Can Discontinuing Low-Dose Citalopram Cause Sleepwalking?
Discontinuing low-dose citalopram is unlikely to directly cause sleepwalking, but it can trigger a discontinuation syndrome that includes insomnia, which may theoretically unmask or worsen underlying sleep disorders including parasomnias. However, the evidence linking SSRI discontinuation specifically to sleepwalking is extremely limited.
Understanding SSRI Discontinuation Syndrome
The primary concern with stopping citalopram relates to discontinuation syndrome, not sleepwalking per se:
Citalopram discontinuation syndrome is characterized by dizziness, fatigue, lethargy, general malaise, myalgias, chills, headaches, nausea, vomiting, diarrhea, insomnia, imbalance, vertigo, sensory disturbances, paresthesias, anxiety, irritability, and agitation 1, 2.
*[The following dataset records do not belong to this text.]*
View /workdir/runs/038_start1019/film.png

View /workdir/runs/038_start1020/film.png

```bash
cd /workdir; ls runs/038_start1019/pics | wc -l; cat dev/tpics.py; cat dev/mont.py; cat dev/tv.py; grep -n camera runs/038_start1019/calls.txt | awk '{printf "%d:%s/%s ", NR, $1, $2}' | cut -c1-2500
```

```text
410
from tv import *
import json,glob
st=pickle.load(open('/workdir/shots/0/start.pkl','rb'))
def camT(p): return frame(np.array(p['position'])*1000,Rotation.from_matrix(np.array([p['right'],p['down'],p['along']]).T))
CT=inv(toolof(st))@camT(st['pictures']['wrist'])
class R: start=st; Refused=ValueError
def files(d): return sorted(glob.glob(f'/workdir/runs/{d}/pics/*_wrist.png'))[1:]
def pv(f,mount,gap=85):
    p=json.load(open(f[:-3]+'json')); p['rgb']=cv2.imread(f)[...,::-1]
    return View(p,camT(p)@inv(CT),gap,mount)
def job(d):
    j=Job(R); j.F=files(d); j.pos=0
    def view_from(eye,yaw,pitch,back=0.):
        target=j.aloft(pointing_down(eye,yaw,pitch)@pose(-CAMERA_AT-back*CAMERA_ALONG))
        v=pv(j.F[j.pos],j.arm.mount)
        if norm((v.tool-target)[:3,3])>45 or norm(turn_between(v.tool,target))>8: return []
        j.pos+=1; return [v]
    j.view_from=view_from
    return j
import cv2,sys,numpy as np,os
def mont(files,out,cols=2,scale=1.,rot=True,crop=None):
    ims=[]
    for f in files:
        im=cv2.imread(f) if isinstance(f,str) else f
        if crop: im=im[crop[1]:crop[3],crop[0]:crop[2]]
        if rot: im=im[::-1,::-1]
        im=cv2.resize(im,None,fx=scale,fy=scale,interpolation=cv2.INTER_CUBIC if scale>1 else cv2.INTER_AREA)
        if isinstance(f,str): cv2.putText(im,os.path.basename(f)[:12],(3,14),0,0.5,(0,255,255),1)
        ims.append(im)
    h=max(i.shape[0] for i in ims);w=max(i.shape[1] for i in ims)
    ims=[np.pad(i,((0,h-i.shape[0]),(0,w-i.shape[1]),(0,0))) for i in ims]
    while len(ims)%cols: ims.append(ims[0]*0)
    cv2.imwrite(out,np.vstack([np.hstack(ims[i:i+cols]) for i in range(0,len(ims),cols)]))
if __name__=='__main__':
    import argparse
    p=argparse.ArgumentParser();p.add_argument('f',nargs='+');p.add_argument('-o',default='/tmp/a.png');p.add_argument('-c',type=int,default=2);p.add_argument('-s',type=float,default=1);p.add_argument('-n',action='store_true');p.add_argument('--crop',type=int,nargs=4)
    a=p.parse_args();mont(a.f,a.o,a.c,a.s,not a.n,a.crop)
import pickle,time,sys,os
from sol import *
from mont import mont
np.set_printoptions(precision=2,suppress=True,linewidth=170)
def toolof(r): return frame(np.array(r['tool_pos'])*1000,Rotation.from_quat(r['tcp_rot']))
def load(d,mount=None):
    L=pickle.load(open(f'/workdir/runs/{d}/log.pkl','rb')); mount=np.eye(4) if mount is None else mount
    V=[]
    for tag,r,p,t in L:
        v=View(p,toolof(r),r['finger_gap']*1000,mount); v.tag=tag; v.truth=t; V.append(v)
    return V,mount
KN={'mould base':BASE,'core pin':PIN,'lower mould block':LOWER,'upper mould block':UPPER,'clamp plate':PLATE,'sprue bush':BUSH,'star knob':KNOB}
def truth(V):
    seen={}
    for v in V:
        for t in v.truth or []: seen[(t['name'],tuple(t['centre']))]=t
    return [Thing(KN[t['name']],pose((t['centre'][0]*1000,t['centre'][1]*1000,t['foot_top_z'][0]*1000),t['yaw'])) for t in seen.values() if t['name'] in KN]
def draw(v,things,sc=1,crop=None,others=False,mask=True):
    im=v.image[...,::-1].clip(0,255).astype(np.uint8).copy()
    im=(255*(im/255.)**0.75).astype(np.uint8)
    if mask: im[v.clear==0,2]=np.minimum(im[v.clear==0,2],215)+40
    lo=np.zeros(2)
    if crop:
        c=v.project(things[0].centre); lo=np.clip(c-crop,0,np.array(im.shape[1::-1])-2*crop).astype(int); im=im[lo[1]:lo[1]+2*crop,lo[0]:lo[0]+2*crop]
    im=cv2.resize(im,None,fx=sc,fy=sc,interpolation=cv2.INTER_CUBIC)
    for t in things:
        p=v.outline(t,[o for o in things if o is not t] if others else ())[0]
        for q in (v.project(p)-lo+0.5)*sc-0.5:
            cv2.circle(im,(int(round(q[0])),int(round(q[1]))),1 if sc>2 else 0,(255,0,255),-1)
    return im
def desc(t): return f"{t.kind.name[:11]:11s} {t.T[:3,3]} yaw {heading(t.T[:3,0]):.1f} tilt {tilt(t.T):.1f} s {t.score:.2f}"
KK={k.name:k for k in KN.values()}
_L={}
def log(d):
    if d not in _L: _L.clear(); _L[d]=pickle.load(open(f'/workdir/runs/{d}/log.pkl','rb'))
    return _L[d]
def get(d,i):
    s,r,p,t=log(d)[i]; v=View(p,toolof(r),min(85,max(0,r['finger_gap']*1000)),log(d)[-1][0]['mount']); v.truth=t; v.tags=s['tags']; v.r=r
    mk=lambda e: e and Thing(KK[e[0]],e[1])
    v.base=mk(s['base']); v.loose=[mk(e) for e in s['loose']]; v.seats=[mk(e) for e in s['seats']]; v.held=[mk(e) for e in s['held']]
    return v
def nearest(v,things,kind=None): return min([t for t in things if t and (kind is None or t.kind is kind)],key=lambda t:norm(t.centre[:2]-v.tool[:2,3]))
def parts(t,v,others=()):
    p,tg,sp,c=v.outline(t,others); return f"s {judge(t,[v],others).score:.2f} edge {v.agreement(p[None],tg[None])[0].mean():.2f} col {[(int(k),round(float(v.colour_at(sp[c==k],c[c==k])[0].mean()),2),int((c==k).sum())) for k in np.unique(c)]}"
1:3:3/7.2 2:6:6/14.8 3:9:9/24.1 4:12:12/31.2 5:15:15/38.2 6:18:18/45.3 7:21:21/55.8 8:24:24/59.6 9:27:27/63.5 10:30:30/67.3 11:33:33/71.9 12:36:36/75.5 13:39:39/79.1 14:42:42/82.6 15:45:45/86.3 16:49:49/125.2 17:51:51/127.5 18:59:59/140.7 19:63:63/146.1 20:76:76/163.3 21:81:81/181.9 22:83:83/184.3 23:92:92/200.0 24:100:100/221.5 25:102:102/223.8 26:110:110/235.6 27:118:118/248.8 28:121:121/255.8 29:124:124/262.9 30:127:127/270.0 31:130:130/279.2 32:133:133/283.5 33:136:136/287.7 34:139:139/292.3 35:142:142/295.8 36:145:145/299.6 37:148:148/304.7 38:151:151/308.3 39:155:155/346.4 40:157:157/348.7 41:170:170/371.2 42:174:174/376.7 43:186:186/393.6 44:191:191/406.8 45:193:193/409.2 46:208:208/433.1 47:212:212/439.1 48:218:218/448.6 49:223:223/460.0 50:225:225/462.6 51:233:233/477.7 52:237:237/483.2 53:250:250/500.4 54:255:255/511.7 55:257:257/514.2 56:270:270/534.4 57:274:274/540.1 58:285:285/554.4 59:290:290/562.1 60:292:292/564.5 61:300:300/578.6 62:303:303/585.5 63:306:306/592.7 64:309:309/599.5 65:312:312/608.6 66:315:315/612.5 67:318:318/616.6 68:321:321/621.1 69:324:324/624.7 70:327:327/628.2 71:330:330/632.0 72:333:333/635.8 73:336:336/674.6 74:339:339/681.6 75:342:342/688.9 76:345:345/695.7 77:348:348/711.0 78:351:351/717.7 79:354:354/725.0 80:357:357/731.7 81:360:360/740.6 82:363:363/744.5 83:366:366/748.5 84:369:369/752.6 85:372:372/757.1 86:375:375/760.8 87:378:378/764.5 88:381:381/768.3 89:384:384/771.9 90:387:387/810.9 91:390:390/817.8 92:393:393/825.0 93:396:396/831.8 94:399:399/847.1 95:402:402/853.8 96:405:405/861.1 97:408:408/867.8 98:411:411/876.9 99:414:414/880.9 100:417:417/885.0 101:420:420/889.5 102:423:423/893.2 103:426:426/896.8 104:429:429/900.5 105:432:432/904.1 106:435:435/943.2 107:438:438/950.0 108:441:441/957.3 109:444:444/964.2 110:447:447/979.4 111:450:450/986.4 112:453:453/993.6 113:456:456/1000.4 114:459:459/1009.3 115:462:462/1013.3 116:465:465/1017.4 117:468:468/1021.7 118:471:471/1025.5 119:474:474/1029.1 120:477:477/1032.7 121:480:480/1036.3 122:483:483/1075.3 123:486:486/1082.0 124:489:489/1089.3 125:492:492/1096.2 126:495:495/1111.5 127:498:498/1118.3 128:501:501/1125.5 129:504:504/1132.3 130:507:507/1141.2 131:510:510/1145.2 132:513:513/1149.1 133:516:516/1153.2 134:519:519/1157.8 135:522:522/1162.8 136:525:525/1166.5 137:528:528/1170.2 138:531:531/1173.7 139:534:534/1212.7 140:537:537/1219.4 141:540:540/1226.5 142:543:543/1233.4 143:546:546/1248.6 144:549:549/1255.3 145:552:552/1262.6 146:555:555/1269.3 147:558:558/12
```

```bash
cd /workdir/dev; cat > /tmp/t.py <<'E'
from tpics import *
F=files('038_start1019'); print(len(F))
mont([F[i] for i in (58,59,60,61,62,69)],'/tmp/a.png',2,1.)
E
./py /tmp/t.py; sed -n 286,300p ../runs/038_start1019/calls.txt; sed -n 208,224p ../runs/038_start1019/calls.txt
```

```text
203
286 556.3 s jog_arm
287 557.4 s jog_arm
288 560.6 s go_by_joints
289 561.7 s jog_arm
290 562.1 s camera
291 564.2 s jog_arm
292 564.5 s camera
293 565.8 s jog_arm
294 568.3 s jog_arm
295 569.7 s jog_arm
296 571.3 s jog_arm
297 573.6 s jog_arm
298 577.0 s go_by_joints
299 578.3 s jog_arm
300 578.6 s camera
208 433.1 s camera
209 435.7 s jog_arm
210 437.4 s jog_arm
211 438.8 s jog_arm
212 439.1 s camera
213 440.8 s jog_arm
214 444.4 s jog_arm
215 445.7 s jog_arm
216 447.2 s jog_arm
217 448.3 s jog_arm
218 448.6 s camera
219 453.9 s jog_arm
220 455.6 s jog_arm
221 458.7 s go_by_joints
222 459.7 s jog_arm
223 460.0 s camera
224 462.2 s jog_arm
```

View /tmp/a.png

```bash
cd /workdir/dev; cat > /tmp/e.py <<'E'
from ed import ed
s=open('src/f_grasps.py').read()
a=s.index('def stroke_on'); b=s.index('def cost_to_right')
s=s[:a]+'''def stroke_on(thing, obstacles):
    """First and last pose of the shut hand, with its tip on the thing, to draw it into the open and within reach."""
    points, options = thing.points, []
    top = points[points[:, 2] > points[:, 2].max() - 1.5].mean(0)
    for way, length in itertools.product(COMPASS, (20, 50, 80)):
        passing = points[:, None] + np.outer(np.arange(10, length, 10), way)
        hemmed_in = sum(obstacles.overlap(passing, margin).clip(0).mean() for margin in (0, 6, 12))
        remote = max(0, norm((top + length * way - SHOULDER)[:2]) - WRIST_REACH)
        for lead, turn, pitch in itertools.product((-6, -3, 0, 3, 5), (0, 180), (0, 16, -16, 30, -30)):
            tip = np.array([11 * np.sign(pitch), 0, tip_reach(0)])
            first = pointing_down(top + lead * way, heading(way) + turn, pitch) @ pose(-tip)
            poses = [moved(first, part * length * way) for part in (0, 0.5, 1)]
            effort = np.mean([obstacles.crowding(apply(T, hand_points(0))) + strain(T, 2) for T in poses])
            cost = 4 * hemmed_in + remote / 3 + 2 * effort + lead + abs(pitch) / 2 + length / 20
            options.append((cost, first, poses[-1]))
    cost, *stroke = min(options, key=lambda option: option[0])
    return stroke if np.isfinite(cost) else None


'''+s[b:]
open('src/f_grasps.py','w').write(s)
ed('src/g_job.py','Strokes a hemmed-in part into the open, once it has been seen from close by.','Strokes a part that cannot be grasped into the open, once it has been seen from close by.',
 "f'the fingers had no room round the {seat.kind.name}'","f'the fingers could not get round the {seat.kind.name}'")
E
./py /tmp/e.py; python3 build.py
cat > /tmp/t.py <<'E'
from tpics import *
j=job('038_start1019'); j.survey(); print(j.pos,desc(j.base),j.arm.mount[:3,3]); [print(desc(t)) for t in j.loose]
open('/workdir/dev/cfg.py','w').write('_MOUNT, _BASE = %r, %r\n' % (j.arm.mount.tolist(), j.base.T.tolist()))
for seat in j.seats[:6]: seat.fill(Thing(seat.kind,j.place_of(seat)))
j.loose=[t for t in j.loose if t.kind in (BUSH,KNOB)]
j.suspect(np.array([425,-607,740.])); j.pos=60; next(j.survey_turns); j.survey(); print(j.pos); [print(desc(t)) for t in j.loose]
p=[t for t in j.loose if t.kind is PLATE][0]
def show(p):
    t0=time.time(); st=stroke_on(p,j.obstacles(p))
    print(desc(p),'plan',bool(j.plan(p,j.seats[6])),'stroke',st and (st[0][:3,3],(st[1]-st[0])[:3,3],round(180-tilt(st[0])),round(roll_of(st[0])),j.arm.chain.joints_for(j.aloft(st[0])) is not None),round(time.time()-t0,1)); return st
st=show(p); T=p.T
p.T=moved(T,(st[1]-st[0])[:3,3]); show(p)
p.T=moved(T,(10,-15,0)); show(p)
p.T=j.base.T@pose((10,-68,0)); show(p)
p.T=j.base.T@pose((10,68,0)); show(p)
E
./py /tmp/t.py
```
Citalopram has a relatively lower risk of discontinuation syndrome compared to paroxetine, fluvoxamine, and sertraline, which are more commonly associated with withdrawal symptoms 1, 2.
The insomnia component of discontinuation syndrome could potentially disrupt normal sleep architecture and theoretically contribute to parasomnias, though this is not directly documented 1.
SSRIs and Sleepwalking: The Evidence
The relationship between SSRIs and sleepwalking is complex and primarily involves active use rather than discontinuation:
SSRIs (including citalopram) have been shown to induce or exacerbate REM Behavior Disorder (RBD) during active treatment, along with tricyclic antidepressants and MAOIs 1.
RBD involves complex, often violent motor behaviors during sleep with loss of normal REM sleep atonia, which is distinct from typical sleepwalking (a non-REM parasomnia) 1.
Sleepwalking has been reported with alcohol and barbiturate withdrawal, suggesting that withdrawal states from CNS-active medications can trigger parasomnias 1.
Clinical Reasoning and Risk Assessment
The more plausible scenario is that citalopram discontinuation causes insomnia (part of discontinuation syndrome), which then disrupts sleep quality and potentially unmasks latent parasomnia tendencies:
Sleep deprivation and fragmented sleep are known triggers for parasomnias in susceptible individuals 1.
If sleepwalking occurs after stopping citalopram, consider whether the patient has a personal or family history of parasomnias, as this would increase susceptibility 1.
Important Caveats and Alternative Explanations
If sleepwalking develops after stopping citalopram, investigate these alternative causes:
Concurrent medications: Zolpidem, other benzodiazepine receptor agonists, and certain antidepressants (mirtazapine) are directly associated with sleepwalking 1, 3, 4, 5.
Drug interactions: If the patient is taking zolpidem or similar sleep aids, these are known to cause sleepwalking and carry FDA warnings about complex sleep behaviors 1, 3, 4.
Underlying neurological conditions: RBD can be associated with Parkinson's disease, brainstem abnormalities, or other neurodegenerative disorders 1.
Alcohol or other substance withdrawal: These are established causes of parasomnias 1.
Practical Management Approach
If sleepwalking occurs after citalopram discontinuation:
Reinitiate citalopram temporarily and taper more gradually over several weeks rather than stopping abruptly 1, 2.
Review all medications, particularly any sleep aids (zolpidem, zaleplon, eszopiclone) which have direct causal links to sleepwalking 1, 3, 4.
Implement environmental safety measures: Remove dangerous objects, pad surfaces around the bed, use heavy window coverings, and consider placing the mattress on the floor 1.
Consider polysomnography if episodes are recurrent or severe to evaluate for RBD or other primary sleep disorders 1.
Evaluate for underlying sleep disorders such as sleep apnea, which can trigger parasomnias when untreated 1.